Management and Treatment
How do healthcare providers treat megaloblastic anemia?
Providers treat megaloblastic anemia with vitamin supplements. Here’s more information:
- Vitamin B12 deficiency treatment: Your healthcare provider may recommend you receive vitamin B12 injections for several weeks as your vitamin B12 levels return to normal. If you have vitamin B12 deficiency because your body can’t absorb vitamin B, you may need B12 injections every few months for the rest of your life. Likewise, people who have vitamin B12 anemia (pernicious anemia) may need to take vitamin B12 supplements for the rest of their lives.
- Vitamin B9 deficiency treatment: Your healthcare provider may also prescribe folic acid tablets to solve vitamin B9 deficiency. They may check your vitamin B12 levels to make sure they’re normal. Sometimes, vitamin B9 supplements improve megaloblastic anemia symptoms, hiding an underlying vitamin B12 deficiency that could lead to neurological problems.
How can I reduce my risk of developing megaloblastic anemia?
There are several ways to reduce your risk:
- Try to eat a balanced diet that emphasizes foods containing vitamin B12 and vitamin B9.
- Drink alcohol in moderation. Regular alcohol consumption may affect your digestive system and keep your body from absorbing vitamin B12.
- If you have a condition that keeps your body from absorbing these vitamins, work with your healthcare provider to manage your condition.
Foods with vitamin B12
- Animal food products: Red meat, fish, poultry, eggs, milk and other dairy products all contain vitamin B12.
- Fortified foods: Fortified foods are foods that have certain vitamins and nutrients added to them that they don’t naturally have. Fortified foods include certain breakfast cereals, nutritional yeast, plant milk and certain bread. Be sure to check the food label (nutritional facts) to confirm the food is fortified with vitamin B12.
Foods with vitamin B9
- Vegetables: Dark green leafy vegetables, peas, beans and legumes.
- Fruits: Citrus fruits.
- Animal food products: Liver, seafood, meat and poultry.
- Eggs and dairy.
- Fortified foods: Certain breads, flour, pasta, rice and cereal contain folic acid. Be sure to check the food label (nutritional facts) to confirm the food is fortified with vitamin B9.
Outlook / Prognosis
What can I expect if I have megaloblastic anemia?
Most people recover from megaloblastic anemia after receiving vitamin supplements. Your healthcare provider will monitor your vitamin levels periodically to confirm you’re getting enough vitamin B12 and vitamin B9. For example, they may schedule blood tests a few weeks after you start treatment to confirm the supplements are increasing your vitamin B12 and/or B9 levels.
How do I take care of myself?
Take care of yourself by:
- Taking the vitamin supplements your healthcare provider prescribed.
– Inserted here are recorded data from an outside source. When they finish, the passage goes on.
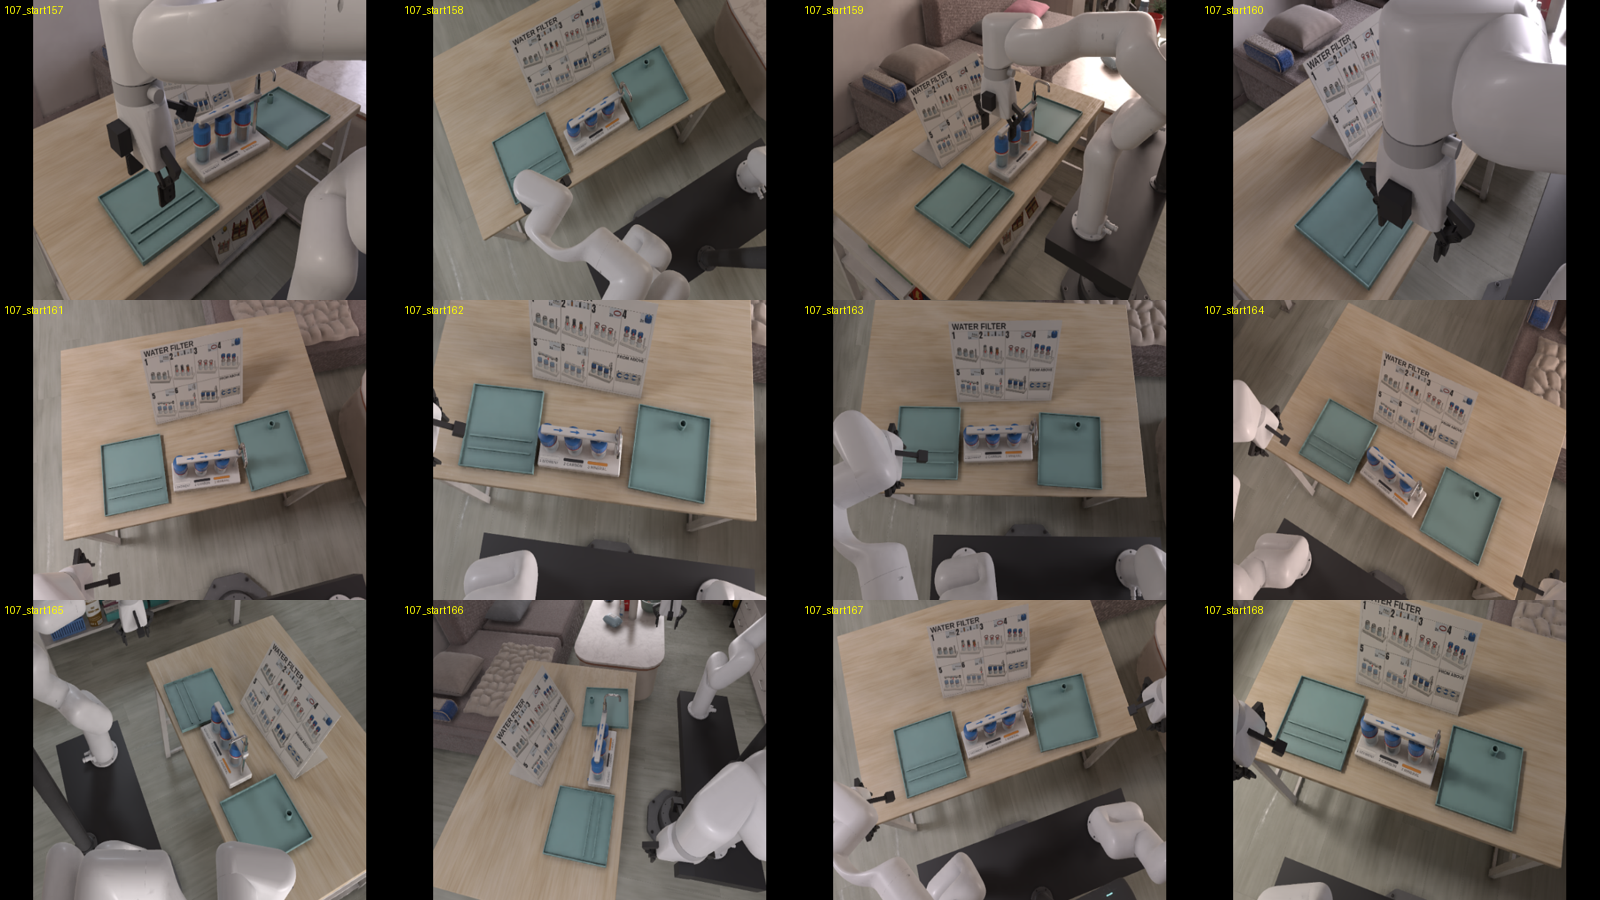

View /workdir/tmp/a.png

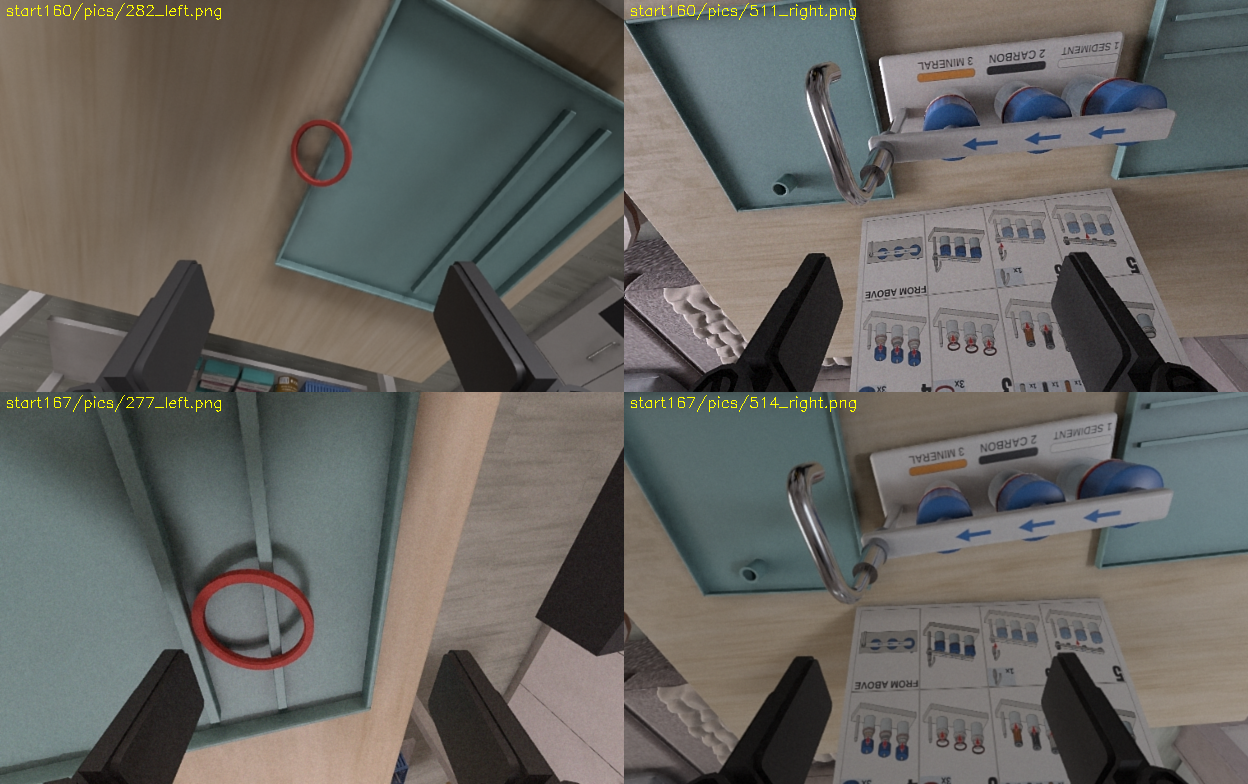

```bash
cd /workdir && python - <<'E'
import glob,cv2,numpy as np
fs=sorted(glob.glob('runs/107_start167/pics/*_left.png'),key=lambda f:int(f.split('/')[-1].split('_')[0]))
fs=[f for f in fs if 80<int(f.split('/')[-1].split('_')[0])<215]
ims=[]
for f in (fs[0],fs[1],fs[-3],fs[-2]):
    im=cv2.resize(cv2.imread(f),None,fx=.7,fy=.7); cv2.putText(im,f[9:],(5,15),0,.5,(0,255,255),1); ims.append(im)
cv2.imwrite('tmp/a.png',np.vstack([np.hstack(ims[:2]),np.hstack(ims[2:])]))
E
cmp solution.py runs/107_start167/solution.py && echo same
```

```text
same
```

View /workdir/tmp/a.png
- Developing healthy eating habits that ensure you’re getting enough vitamin B12 and vitamin B9.
- Monitoring your health and following up with your healthcare provider if you notice your anemia symptoms come back.
A note from Cleveland Clinic
If you have megaloblastic anemia, it means you’re not getting enough vitamin B12 and/or vitamin B9. These vitamins help your body make healthy red blood cells. Healthy red blood cells do essential work. They carry oxygen throughout your body. Fortunately, healthcare providers can treat this vitamin deficiency with supplements to boost your vitamin B12 and vitamin B9 levels. You can support supplements by eating a vitamin-rich diet. Ask your healthcare provider about ways you can make sure you’re getting enough vitamin B12 and vitamin B9. They’ll be glad to help.